Apart from the fact that the vast majority of our people (nearly sixty per cent_ are still illiterate and there is little hope of achieving 100 percent literacy even during the 21st century, there is growing evil of politicalization and commercialization of education. In fact, education has become a victim of both politicians ad businessmen especially in certain states. Politicians have turned education into a profitable business by exploiting the parent’s earnest desire to get their children education somehow, somewhere, regardless of the quality of instruction imparted and the unwarranted costs such as capitation fee, donations and other payments amounting to extortions. And yet these institutions have a large number of students. The rush is especially heavy for management courses, engineering and medical courses.
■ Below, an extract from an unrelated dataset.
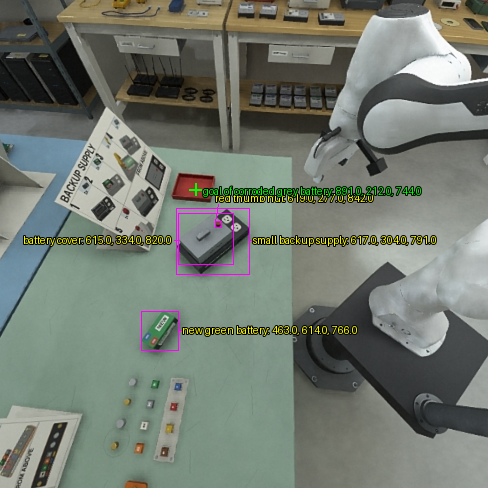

The reports from different States reveal a highly disconcerting state of affairs. No fewer than two hundred former and present legislators are now running a flushing ‘college industry’ to promote their political and financial interests – and in some cases- to protect their surplus land from the Ceiling Act! Even incumbent of topmost positions in the hierarchy of the Government are also involved in this racket. A Congress Legislator has over 80 colleges in his name and is reported to be associated with as many as one hundred and fifty colleges. He is alleged to be operating like a wily businessman and has been treating his colleges like a chain of commercial establishments. Exploitation of political power in the area of education has gone so far that the courts have passed several strictures on the Government for irregular and fraudulent practices during admissions of medical, engineering and management colleges. However, such irregularities and fraudulent practices have been defied from the Government side.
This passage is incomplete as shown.